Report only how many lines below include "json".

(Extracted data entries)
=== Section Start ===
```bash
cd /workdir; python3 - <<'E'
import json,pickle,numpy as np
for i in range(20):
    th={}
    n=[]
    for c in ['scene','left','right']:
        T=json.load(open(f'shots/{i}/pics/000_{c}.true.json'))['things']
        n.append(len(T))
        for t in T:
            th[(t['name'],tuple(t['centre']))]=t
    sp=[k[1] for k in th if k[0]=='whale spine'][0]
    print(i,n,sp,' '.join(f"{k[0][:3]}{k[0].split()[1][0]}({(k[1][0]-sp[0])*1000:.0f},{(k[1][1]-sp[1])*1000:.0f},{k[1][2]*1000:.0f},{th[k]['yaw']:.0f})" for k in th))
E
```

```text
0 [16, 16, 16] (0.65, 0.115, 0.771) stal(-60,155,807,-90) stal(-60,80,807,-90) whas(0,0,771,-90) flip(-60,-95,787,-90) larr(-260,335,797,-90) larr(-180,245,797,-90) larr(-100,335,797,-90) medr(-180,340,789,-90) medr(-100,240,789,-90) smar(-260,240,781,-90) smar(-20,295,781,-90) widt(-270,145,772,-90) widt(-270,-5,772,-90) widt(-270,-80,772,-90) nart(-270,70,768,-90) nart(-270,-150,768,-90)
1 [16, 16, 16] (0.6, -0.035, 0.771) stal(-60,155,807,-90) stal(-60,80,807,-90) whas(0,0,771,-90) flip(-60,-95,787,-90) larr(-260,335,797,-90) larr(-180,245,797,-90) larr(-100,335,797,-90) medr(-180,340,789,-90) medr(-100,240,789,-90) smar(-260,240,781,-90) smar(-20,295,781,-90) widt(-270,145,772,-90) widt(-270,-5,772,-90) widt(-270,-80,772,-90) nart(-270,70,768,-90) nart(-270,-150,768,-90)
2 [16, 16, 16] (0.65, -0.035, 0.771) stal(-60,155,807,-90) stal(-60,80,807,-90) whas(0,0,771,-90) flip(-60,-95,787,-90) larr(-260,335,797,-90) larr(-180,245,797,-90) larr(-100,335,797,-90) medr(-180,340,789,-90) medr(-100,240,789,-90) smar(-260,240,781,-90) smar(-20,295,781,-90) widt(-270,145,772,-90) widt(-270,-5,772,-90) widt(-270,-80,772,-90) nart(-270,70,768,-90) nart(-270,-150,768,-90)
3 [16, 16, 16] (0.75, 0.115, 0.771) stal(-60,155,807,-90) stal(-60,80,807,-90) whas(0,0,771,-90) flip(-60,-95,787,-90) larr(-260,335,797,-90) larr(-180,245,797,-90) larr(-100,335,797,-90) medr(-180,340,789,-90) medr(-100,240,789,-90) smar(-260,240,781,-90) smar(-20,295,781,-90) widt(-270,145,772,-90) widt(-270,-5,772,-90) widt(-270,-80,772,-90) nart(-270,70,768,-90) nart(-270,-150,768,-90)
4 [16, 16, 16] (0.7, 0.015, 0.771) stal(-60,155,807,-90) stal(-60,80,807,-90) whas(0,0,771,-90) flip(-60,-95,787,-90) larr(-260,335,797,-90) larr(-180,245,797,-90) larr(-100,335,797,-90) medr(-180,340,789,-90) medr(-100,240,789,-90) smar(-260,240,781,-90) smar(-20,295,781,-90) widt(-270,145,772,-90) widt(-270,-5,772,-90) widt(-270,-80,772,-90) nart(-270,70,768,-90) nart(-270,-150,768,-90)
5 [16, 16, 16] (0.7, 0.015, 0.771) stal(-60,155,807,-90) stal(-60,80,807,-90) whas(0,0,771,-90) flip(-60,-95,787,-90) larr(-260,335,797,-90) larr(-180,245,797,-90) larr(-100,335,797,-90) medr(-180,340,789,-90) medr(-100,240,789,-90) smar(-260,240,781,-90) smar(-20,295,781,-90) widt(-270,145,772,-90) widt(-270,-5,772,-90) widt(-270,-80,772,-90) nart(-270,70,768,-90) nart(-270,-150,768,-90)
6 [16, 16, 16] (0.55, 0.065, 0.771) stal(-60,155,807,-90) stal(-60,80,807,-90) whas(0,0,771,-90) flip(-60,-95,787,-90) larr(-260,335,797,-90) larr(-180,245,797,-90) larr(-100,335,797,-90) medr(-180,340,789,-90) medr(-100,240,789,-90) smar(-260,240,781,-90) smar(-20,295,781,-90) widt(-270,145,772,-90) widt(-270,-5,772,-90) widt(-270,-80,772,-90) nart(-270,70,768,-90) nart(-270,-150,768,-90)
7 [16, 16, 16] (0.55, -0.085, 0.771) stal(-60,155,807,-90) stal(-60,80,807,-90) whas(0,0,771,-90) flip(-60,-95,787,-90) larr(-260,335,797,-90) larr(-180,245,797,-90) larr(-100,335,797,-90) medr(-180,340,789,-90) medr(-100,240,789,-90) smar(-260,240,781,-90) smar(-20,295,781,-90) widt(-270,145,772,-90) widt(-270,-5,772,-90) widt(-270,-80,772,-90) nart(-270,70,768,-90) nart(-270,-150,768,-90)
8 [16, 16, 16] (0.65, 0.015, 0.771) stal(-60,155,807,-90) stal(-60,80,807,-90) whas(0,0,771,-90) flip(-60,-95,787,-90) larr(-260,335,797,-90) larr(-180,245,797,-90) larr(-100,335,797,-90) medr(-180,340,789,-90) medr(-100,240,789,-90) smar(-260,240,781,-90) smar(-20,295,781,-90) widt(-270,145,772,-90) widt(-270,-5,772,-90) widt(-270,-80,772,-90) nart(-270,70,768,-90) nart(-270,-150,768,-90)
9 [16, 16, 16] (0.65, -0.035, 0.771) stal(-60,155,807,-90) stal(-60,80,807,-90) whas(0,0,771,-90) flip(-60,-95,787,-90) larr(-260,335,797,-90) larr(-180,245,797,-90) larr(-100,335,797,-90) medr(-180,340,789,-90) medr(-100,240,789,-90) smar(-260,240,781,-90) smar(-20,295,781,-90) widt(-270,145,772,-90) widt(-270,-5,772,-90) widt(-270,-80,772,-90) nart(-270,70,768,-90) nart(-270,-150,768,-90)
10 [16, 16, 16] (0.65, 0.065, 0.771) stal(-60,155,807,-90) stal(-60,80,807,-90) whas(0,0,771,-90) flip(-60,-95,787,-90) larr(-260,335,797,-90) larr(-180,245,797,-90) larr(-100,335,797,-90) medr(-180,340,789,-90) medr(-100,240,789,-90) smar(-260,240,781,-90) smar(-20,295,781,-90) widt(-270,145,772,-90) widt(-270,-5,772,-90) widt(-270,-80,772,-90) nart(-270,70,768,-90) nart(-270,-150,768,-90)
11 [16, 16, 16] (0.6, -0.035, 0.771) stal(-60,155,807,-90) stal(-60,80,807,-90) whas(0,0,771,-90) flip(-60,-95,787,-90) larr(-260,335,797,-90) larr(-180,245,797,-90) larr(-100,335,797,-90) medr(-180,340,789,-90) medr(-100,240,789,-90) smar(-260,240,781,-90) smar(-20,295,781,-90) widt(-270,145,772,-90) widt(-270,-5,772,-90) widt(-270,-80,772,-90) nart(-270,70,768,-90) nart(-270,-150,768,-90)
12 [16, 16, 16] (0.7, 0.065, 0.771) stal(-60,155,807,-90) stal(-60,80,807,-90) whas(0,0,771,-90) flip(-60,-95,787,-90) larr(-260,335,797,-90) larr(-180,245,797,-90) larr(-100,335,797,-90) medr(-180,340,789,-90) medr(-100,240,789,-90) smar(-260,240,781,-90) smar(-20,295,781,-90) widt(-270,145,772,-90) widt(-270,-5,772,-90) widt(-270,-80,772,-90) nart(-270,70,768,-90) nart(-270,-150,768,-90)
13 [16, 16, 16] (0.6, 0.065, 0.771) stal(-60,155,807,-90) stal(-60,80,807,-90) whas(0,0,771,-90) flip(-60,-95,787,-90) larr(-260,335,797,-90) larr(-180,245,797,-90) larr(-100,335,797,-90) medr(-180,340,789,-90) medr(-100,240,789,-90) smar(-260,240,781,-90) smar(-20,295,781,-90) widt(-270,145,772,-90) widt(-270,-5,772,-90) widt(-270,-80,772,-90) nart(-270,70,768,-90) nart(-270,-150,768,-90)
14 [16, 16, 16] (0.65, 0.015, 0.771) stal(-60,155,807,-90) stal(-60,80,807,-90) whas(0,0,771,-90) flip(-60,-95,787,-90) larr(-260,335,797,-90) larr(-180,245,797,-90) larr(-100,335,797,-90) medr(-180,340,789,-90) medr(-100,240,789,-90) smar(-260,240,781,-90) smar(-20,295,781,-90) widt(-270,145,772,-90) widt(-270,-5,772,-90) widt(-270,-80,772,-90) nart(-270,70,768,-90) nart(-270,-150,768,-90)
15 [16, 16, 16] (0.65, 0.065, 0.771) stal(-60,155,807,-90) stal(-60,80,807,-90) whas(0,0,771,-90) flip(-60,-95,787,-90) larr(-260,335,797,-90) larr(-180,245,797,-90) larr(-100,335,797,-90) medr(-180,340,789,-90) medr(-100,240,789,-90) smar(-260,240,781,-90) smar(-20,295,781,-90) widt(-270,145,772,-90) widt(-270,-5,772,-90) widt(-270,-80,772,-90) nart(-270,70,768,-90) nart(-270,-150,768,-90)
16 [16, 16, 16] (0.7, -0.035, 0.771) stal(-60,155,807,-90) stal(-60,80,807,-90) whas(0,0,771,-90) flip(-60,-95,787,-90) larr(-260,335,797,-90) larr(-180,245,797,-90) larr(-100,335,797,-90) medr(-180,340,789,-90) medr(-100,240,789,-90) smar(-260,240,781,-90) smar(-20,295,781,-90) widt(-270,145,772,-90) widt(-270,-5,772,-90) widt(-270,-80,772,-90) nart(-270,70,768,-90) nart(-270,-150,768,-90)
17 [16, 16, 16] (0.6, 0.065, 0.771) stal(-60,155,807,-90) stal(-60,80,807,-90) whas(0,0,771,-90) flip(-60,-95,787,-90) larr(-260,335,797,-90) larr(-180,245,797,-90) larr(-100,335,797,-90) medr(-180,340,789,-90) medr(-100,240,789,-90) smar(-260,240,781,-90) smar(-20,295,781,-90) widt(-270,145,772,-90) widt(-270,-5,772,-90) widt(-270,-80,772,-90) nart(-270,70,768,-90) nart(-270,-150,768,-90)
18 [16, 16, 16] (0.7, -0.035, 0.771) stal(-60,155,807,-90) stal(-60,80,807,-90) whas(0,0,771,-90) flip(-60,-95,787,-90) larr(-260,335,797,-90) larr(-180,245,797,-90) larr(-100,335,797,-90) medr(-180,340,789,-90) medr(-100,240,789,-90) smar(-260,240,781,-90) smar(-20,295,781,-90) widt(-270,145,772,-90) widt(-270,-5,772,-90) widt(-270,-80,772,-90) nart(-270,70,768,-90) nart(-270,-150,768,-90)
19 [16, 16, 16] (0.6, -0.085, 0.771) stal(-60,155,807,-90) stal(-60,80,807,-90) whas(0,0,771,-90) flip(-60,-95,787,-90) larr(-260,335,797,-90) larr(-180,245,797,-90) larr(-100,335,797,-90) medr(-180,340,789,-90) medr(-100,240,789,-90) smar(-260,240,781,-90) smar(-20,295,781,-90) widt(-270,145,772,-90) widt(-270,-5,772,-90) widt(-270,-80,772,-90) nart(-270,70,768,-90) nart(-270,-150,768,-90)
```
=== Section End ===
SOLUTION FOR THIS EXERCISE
2